Almost Famous, from director Cameron Crowe, is easy to watch, smooth-flowing, charming, innocent, glowingly grungy, and moving. It has a lot to say without saying it too loudly or obnoxiously. It's been a while since I've seen a movie that made me feel warm and comfortable inside. No, not in that I-just-wet-myself way. In a real, internally warm way. An I-just-swallowed-some-Sterno-and-a-Zippo! way. On-screen is Cameron's love for everything in his movie, from the rock almost-stars to the fans to the time period itself. If ever you can call a director deft of touch, it's Señor Crowe.

The actors, too, make this movie a success. Patrick Fugit is perfect as the young teen sent on his dream assignment. He's a true innocent, but not in a blurry-eyed, cutsey-pie way. Patrick is honest and emotional, and holds the film's center with a camouflaged solidity. And this as his first theatrical movie. Whew.

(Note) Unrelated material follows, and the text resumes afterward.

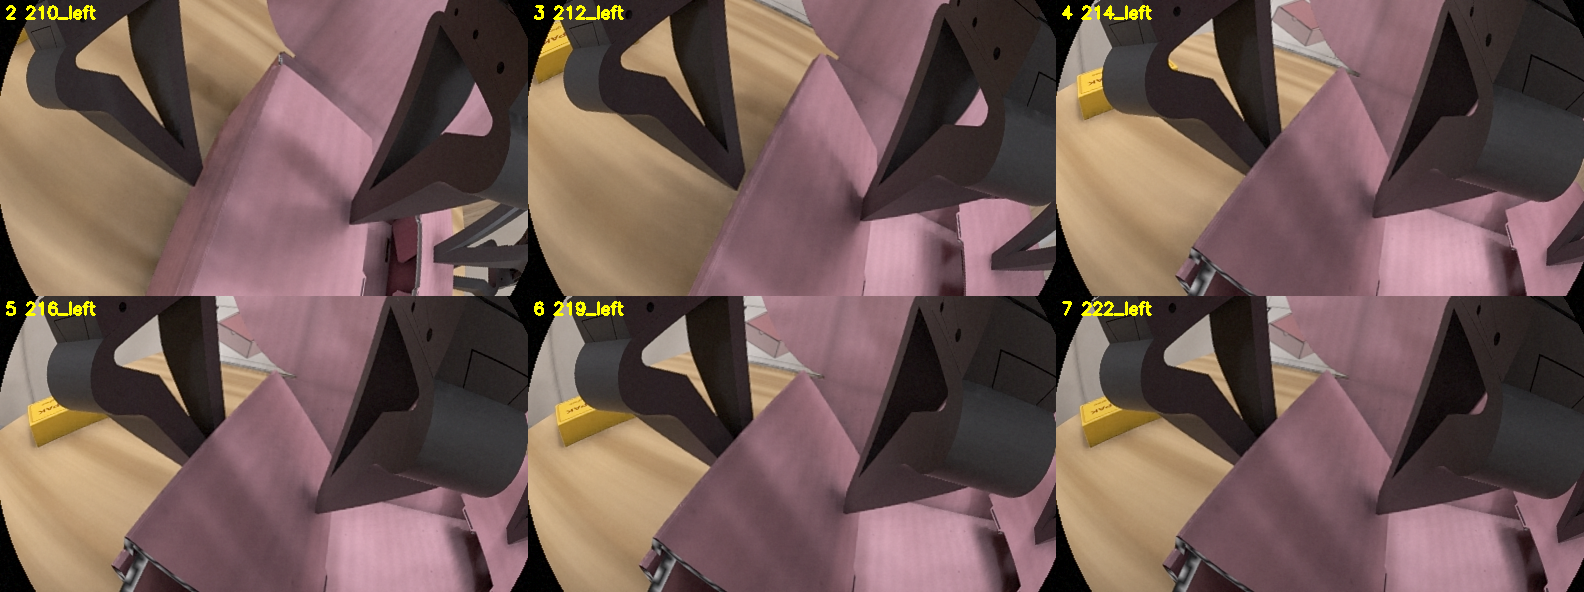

Billy Crudup, Jason Lee, Frances McDormand, Kate Hudson, and, of course, Philip Seymour Hoffman all give spot-on performances. What I like is how all these characters, even the assholes, display a vulnerability at one point or another, making them true people and not just some folks in some movie.

Go see Almost Famous in the movie theater. It deserves your money and your time.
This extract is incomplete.